|Dombrowski, James - Jim|
Submitted to: Plant Science
Publication Type: Peer reviewed journal
Publication Acceptance Date: 9/22/2006
Publication Date: 10/17/2006
Citation: Dombrowski, J.E., Bergey, D.R. 2006. Calcium ions enhance systemin activity and play an integral role in the wound response. Plant Science. V172 P 335-344. Interpretive Summary: Plants respond to mechanical wounding or herbivorous insect attack by inducing the synthesis of a wide array of defense related proteins at the wound site and systemically throughout the plant.
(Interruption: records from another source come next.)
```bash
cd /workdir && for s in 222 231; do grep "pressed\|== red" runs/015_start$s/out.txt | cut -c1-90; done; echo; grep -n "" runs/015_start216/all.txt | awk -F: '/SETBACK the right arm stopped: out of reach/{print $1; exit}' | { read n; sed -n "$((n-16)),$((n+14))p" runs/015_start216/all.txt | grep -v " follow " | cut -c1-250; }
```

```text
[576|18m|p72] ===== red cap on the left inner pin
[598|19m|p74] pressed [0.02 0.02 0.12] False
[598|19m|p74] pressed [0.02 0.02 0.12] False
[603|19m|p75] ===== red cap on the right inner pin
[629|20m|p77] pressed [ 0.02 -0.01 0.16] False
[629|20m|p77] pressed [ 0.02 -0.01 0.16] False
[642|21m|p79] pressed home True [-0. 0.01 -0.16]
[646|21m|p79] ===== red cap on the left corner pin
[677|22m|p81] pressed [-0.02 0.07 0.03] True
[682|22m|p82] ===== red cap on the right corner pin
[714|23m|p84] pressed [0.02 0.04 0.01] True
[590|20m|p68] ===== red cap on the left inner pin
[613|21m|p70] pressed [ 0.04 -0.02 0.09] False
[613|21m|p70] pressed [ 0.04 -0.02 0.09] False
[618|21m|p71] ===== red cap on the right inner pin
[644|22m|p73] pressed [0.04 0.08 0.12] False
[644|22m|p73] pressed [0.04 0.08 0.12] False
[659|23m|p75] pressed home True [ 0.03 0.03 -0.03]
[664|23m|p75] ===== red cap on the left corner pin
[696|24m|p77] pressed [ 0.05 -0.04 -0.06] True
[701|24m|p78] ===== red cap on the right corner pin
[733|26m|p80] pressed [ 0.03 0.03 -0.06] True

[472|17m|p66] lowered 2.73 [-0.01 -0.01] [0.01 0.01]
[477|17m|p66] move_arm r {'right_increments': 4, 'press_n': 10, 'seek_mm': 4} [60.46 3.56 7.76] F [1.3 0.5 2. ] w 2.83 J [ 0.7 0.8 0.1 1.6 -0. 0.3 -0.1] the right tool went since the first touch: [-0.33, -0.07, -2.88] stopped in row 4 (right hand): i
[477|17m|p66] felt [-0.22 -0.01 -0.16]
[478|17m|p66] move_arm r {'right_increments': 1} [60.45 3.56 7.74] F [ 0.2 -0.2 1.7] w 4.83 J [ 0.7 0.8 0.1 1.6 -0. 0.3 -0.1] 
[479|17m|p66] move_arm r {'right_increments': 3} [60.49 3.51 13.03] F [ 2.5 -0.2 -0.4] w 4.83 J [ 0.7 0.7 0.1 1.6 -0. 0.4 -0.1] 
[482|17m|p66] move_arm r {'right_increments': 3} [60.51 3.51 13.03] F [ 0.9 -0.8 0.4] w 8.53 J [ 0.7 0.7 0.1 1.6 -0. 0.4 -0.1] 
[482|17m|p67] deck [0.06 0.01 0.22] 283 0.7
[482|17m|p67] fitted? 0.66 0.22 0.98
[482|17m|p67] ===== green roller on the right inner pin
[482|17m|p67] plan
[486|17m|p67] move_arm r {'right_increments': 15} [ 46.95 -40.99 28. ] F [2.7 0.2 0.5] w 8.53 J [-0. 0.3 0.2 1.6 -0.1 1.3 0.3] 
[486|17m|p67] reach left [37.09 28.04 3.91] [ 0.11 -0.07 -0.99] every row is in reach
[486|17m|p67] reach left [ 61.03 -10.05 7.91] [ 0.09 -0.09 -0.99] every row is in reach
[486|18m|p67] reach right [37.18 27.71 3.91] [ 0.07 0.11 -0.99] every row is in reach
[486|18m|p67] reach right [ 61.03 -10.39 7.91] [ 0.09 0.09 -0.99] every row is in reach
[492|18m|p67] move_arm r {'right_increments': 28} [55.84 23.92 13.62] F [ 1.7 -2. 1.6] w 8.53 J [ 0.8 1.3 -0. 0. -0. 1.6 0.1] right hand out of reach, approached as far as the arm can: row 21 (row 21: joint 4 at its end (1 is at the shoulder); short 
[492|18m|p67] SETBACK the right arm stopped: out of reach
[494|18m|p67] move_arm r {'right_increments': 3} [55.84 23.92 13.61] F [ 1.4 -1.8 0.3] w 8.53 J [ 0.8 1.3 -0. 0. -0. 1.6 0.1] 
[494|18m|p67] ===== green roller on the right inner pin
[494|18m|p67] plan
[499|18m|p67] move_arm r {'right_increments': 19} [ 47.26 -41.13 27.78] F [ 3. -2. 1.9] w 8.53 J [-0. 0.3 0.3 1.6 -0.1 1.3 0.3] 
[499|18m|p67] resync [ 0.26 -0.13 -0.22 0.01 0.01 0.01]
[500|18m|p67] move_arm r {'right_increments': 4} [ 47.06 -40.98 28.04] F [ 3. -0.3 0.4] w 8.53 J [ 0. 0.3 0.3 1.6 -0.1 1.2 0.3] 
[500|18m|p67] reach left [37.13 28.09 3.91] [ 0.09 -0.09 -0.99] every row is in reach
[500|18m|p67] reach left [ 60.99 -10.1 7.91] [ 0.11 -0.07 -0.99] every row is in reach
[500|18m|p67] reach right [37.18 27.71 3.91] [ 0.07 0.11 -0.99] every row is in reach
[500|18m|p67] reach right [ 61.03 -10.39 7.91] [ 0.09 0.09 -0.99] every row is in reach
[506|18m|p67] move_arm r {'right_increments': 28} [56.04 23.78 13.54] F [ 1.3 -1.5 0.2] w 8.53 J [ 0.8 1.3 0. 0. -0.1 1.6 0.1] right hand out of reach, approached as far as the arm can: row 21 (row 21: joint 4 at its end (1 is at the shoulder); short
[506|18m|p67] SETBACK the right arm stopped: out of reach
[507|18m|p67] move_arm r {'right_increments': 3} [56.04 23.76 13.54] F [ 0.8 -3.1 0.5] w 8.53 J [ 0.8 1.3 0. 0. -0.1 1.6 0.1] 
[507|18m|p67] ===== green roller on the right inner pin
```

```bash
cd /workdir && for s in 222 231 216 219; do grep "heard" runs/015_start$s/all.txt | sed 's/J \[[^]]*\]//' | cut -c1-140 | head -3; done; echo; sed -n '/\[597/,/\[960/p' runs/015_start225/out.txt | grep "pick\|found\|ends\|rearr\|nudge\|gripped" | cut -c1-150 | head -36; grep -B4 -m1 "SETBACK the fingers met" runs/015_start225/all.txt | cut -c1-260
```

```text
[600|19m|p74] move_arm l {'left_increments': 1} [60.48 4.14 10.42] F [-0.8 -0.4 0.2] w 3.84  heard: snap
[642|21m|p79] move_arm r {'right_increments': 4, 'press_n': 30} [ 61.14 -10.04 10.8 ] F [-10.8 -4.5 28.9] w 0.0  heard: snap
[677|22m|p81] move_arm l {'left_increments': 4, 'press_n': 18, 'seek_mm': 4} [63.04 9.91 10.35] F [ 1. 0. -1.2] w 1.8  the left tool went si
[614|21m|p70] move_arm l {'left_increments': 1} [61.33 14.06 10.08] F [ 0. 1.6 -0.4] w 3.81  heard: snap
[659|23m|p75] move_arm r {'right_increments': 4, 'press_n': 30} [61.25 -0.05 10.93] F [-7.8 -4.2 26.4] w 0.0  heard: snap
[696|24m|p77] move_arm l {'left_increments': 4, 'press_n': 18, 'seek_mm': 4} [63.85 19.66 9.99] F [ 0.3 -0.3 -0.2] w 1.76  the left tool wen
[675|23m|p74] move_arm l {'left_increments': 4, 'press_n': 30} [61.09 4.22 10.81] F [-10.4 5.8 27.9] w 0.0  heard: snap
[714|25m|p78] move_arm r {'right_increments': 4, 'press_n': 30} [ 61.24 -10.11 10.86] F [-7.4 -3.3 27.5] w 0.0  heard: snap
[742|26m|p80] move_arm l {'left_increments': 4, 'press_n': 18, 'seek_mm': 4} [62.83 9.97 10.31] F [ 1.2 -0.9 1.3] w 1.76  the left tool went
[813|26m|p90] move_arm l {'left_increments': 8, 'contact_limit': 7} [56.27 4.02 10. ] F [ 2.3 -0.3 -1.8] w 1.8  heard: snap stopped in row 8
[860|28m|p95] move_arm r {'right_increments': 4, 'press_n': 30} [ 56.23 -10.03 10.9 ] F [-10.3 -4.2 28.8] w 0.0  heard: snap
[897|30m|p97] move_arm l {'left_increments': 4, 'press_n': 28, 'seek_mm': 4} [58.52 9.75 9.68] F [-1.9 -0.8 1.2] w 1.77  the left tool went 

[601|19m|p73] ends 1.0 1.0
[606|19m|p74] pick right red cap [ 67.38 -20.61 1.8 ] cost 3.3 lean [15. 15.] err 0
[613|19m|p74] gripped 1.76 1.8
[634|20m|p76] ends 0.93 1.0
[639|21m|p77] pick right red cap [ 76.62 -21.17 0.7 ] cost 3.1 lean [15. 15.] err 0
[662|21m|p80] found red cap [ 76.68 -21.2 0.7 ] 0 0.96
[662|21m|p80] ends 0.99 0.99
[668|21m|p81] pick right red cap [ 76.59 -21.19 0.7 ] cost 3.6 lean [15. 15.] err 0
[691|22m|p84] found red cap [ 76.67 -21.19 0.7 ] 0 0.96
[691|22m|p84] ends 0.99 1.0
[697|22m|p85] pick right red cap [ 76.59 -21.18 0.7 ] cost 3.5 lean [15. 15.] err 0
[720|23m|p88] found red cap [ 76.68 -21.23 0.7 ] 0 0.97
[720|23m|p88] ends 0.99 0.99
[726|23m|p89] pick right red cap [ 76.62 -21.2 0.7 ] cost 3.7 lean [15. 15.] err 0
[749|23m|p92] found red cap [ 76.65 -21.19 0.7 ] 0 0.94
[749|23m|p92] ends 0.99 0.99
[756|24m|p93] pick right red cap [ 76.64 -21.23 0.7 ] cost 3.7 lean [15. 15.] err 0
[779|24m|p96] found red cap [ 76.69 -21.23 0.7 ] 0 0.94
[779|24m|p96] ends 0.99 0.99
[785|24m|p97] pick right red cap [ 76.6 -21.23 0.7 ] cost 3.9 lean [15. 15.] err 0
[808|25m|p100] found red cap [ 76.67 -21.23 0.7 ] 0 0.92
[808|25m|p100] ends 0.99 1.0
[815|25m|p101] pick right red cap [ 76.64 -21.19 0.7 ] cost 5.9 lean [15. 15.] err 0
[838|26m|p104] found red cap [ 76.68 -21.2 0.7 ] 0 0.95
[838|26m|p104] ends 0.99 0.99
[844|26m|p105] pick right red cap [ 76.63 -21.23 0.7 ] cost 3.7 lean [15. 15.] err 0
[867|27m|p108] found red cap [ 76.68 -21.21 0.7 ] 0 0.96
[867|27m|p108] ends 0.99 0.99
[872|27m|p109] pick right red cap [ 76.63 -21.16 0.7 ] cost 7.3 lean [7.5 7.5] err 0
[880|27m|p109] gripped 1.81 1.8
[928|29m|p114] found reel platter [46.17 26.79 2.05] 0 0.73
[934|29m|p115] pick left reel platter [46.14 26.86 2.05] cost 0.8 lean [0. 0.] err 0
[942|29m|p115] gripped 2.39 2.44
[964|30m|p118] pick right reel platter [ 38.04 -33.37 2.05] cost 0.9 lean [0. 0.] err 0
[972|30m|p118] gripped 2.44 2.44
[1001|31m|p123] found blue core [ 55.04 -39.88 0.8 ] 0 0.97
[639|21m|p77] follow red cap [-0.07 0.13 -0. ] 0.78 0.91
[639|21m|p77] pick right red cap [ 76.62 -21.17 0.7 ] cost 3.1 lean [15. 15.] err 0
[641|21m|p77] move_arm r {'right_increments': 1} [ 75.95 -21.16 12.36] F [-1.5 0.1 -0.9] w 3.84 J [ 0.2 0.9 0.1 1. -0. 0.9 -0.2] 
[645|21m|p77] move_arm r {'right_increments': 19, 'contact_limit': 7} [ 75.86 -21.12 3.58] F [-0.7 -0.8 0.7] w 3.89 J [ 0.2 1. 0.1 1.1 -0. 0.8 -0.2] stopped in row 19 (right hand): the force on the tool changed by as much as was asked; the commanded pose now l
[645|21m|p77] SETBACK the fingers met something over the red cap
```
In solanaceous plants wounding causes the release and mobilization of an 18 amino acid polypeptide called systemin, which has been shown to be a potent inducer of the wound response. Calcium is a ubiquitous signal in all plant tissues involved in mediating responses to environmental or developmental stimuli. The specific biological role of calcium in the wound response signaling cascade is unclear. The research presented in this manuscript demonstrated that calcium ions are an integral part of the wound and systemin signaling pathways. Furthermore, calcium and magnesium ions sensitize leaf cells for systemin. Taken together this data provides valuable insight into potential roles and mechanisms divalent cations play in mediating the wound response in plants.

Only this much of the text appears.